Global warming is also causing an increase in diseases among amphibians. Considering that the Tropical Andes is recorded to have the most amphibians, some restricted to this location, diseases could decrease the diversity greatly. Another factor is that 400 of the amphibian species are already threatened. These deadly fungi have actually been linked to the extinction of dinosaurs. One chytrid fungus that is infecting amphibians is the batrachochytrium dendrobatidis. This fungus will impair the amphibian's skin and reduce its ability to absorb. One example of an amphibian in the Tropical Andes is the genus Atelopus, with 56 of the species Critically Endangered. Due to increase in temperature, the fungus has the ability to spread rapidly and thrive on living amphibians.

A new threat that is being researched is the effect from nitrogen deposition. Studies done in Europe have shown diversity among plants decreased due to nitrogen deposition. Current models are estimating what could happen to hotspots across the world if nitrogen deposition keeps increasing. By comparing to past research, nitrogen deposition has already increased 50 percent since the 1990s. The estimation for the future shows an increase by 100 percent in 2050. Considering the great plant diversity in the Tropical Andes, especially so many endemics, nitrogen deposition could be a severe threat. The decrease in plant diversity could cause a chain reaction on other species that depend on the plants.
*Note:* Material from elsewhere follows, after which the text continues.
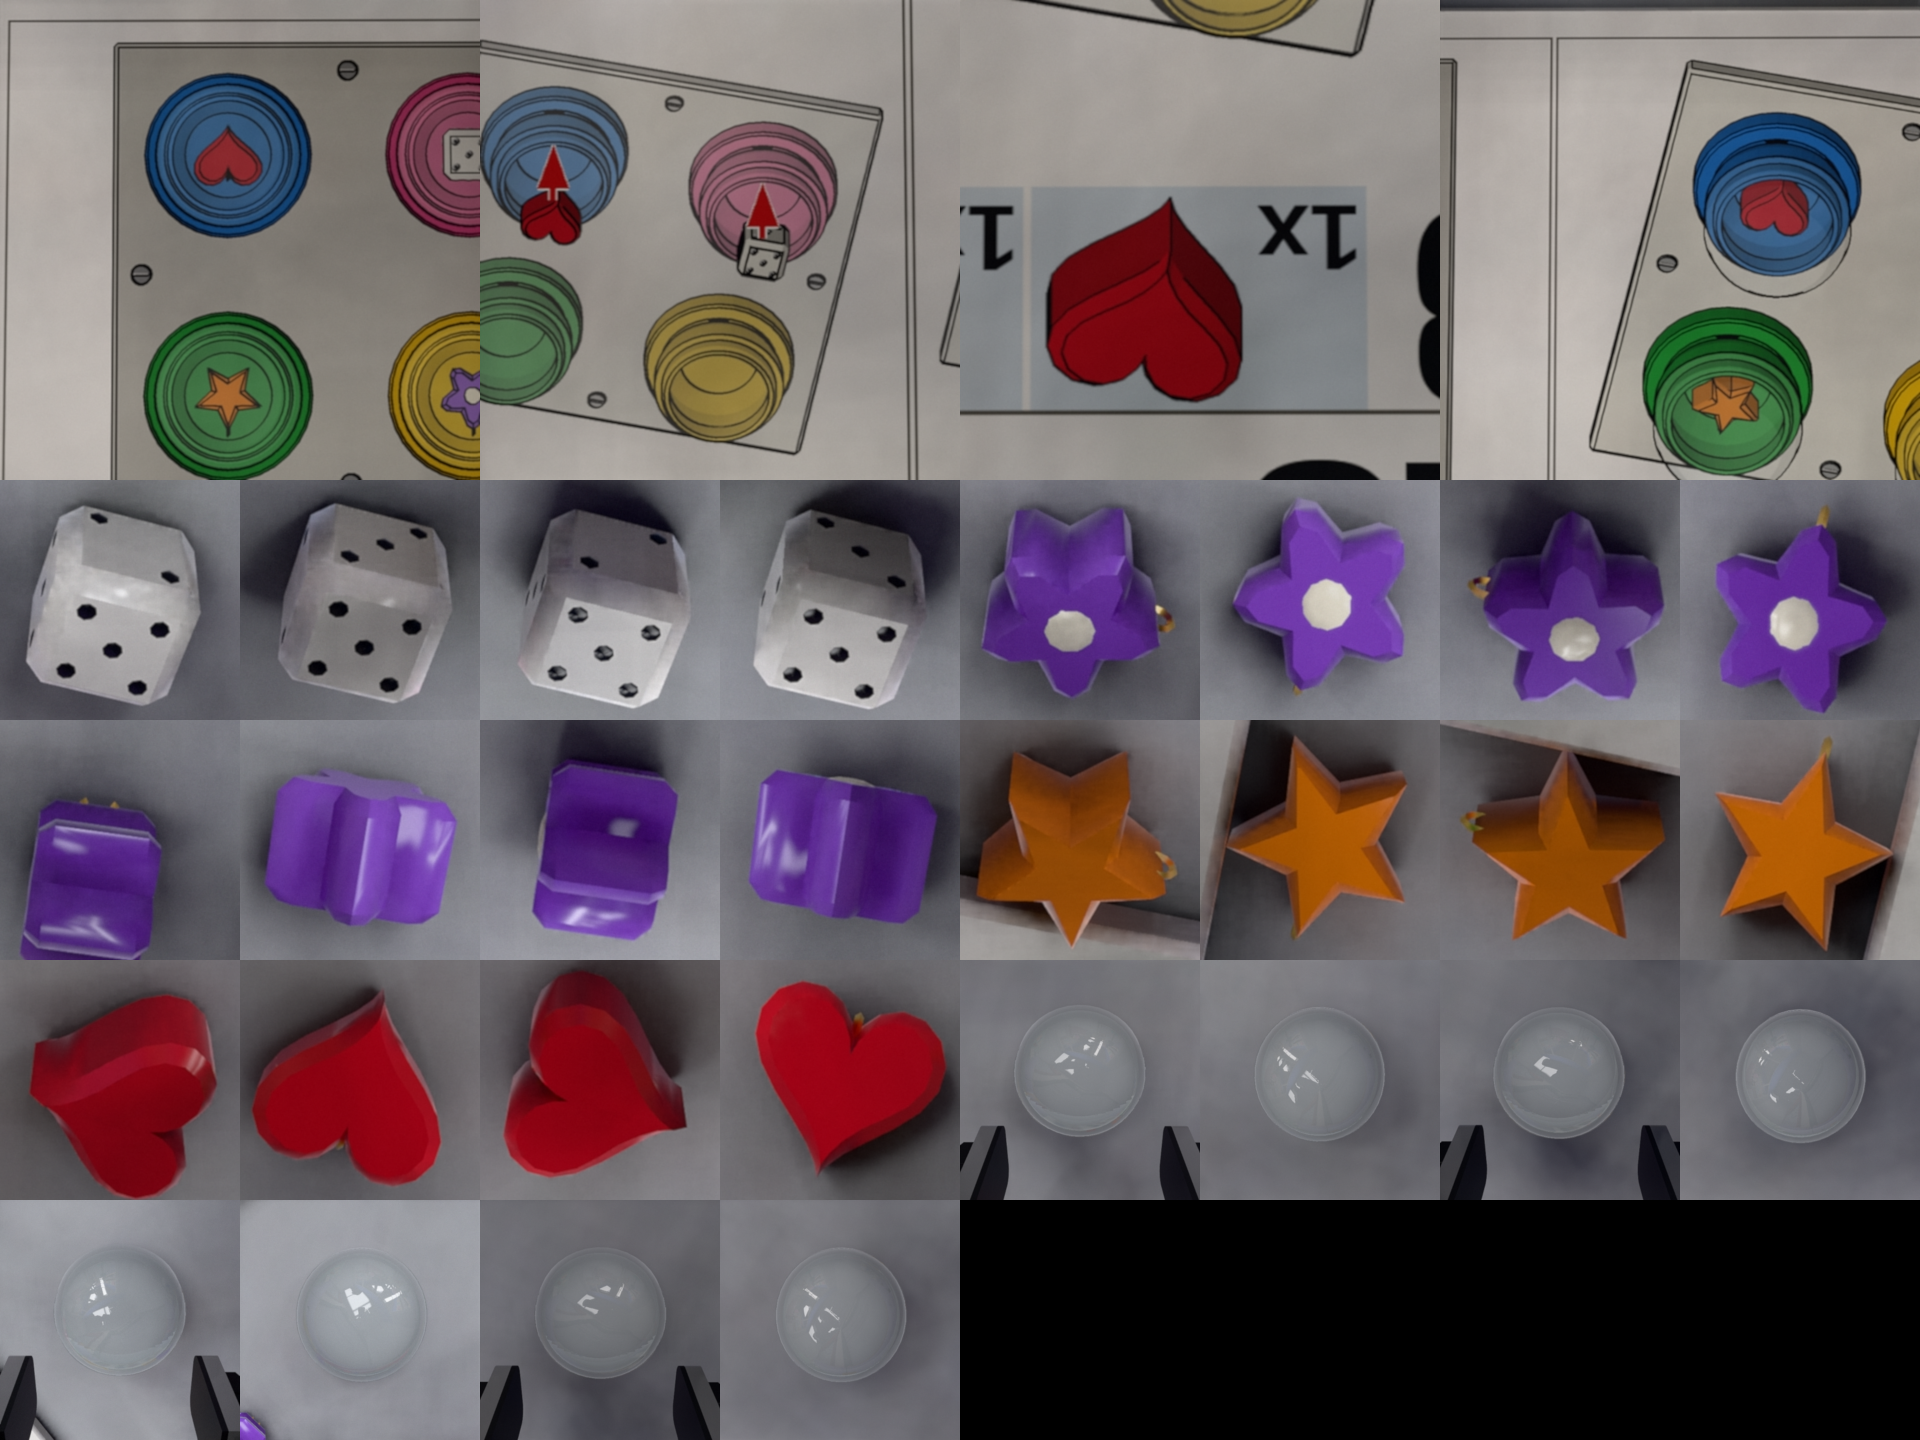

These are just few threats the Tropical Andes faces on a daily basis. The impact on the land is shown by a 75 percent decrease from its original mass. Species affected are decreasing in numbers, and the number of species listed on the Endangered Species Act is increasing. The situation is worse when threatened species are endemic to the Tropical Andes. 14 endemic mammals and 110 endemic birds are threatened in the Tropical Andes. Two species from the Tropical Andes have already become extinct.